Since 14-3-3 binding to IRSp53 is sensitive to LiCl, a GSK3β-dependent kinase is clearly involved, although we have ruled out direct phosphorylation, which would require an upstream priming site(s). Connection with Cdc42 pathways has been noted; Cdc42V12 can inactivate GSK3β via PKCζ phosphorylation (21). GSK3β activity is inhibited during wound healing (10), when Rac1 and Cdc42 are activated, which could promote IRSp53-mediated filopodia at the leading edge. Since IRSp53 activity is required for neurite outgrowth and growth cone motility (27), GSK3β-stimulated growth cone collapse may in part arise from IRSp53 inhibition. It is also worth noting that Eps8 has been shown to recruit Dishevelled (Dsh) to the plasma membrane and filopodia (61). Since Dsh is a known inhibitor of GSK3β, Eps8 may promote IRSp53-mediated filopodia in two distinct manners: first, by recruiting IRSp53 to the membrane, and second, by inhibiting GSK3β activity at the sites of filopodia to maintain IRSp53 in an active non-14-3-3-bound state. Inhibition of a number of kinases (PKA, PKC, PAK, ROK, PI3K, mTOR, and ERK) (Fig. 1c and data not shown) did not affect 14-3-3 binding. Thus, this key modulator of IRSp53 has yet to be identified, and because the kinase is sensitive to glucose, we are currently focusing on the potential role of AMPK.

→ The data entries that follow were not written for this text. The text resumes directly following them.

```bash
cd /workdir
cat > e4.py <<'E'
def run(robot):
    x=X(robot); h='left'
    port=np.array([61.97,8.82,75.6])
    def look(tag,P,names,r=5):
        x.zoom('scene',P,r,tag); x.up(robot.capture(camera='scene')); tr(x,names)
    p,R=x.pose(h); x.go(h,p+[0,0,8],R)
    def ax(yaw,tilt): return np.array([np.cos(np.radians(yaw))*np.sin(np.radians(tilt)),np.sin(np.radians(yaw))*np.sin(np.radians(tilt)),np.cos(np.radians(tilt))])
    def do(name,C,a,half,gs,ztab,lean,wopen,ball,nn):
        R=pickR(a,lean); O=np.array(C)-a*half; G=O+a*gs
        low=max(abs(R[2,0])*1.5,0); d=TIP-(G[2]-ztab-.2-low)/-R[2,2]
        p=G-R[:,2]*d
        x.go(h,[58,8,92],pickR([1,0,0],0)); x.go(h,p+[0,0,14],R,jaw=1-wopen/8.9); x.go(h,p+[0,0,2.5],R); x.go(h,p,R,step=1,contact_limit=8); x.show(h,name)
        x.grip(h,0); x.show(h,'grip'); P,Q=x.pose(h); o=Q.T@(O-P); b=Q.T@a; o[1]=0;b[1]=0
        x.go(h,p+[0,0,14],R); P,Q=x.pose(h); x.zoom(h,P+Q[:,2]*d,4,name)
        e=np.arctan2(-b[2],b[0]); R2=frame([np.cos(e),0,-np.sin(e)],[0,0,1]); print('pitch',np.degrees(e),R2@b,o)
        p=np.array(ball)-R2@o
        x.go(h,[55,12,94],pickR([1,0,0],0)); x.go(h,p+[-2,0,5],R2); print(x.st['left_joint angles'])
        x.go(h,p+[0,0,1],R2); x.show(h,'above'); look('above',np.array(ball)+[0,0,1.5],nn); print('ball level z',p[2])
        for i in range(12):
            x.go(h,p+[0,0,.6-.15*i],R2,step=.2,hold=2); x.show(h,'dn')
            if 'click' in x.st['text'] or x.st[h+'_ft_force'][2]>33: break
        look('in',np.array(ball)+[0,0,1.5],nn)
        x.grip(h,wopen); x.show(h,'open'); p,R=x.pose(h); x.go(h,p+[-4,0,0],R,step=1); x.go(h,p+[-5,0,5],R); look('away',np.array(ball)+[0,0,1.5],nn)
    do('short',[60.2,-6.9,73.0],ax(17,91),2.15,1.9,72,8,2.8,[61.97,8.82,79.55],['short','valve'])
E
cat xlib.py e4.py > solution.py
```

In summary, our model for IRSp53 function in filopodium dynamics is shown in Fig. 8d. IRSp53 is dynamically associated with the lamellipodial region by association with its SH3-binding partners, such as Eps8. Binding to Cdc42-GTP may help to stabilize the open (non-14-3-3-bound) state of IRSp53, perhaps by preventing kinase access. Thus, IRSp53 would more likely be recruited to emerging filopodia under the influence of either Eps8 or filopodial-tip complex proteins, such as Mena/Vasp or Dia2. This would conveniently couple actin elongation with membrane tubulation. It has not escaped our notice that phosphorylation of the conserved IRSp53 Y338, followed by SH2 binding, would also antagonize 14-3-3. Termination of IRSp53 function is suggested to occur following Cdc42 dissociation, kinase phosphorylation of T340 and T360, and subsequent 14-3-3 binding, which competes for SH3 partners, thus allowing filopodial retraction.